Free admission to the permanent collection has been a founding principle of the institution and remains so. For professionals working in access and education policy, the National Gallery’s model — publicly funded for core operations, supplemented by exhibition income, commercial revenue, and philanthropic giving — continues to generate discussion about sustainability and replicability. The bicentenary year placed the Gallery’s educational reach under particular scrutiny, with initiatives including a touring art studio programme that visited 18 locations across the UK, working with 24 local arts organisations.
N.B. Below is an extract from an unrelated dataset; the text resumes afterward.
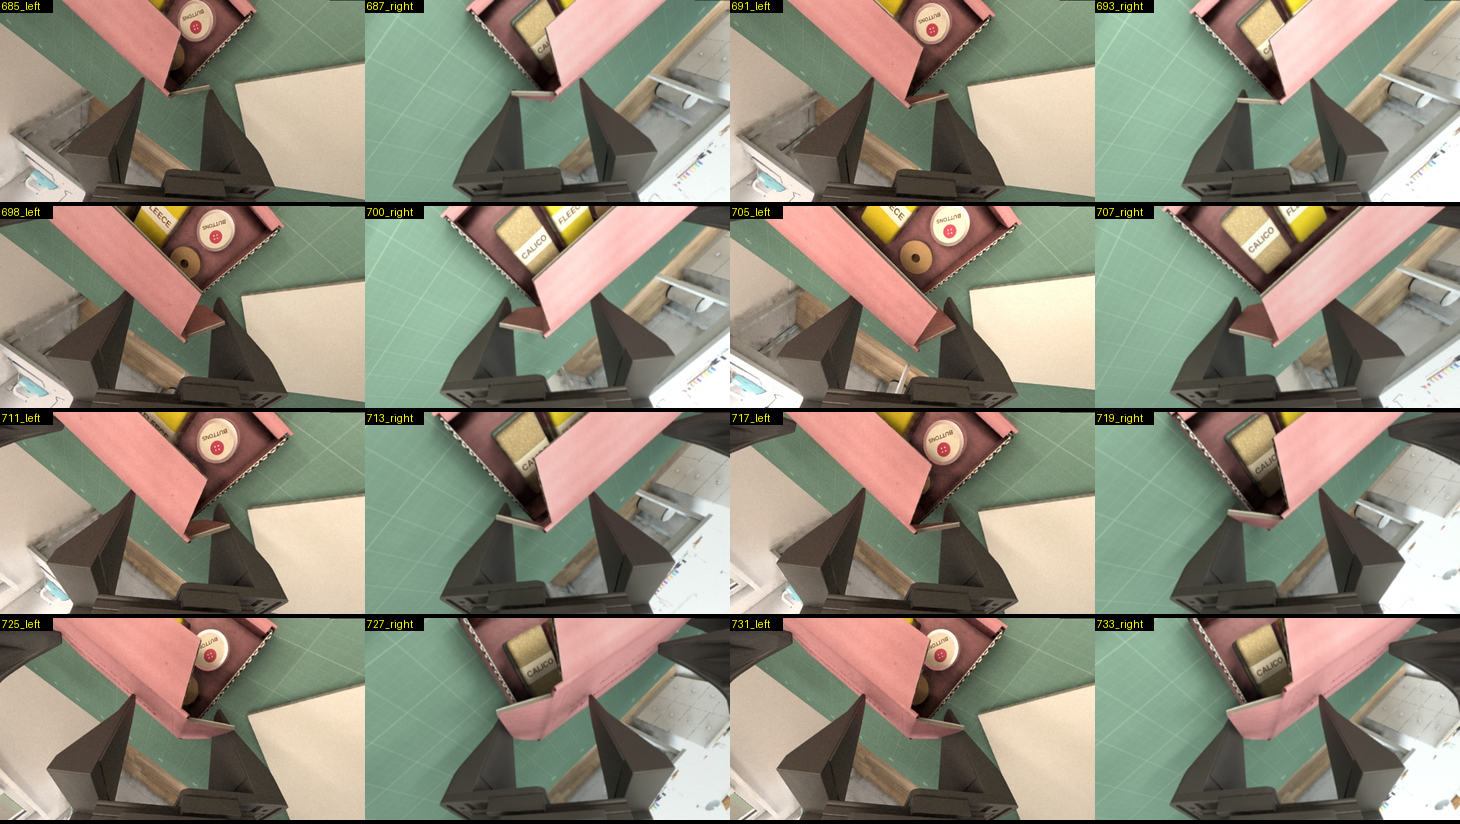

The Centre for Creative Learning, part of the bicentenary capital projects, opened in March 2025 following a redesign by Lawson Ward Studios that incorporated consultation with children, teachers, and families. The stated ambition is for the Gallery to function as what it terms ‘the nation’s art classroom’, and the design brief was shaped accordingly. For gallery educators and learning professionals, the renewed centre represents a case study in how an institution of this scale approaches the physical infrastructure of learning.

The National Gallery also maintains an Artist in Residence programme, a practice that has run for a number of years and that the institution has positioned as a means of bringing living practice into direct contact with the historical collection. The residency provides access to an on-site studio and the collection and its archives, and has typically resulted in work that engages with and responds to that material.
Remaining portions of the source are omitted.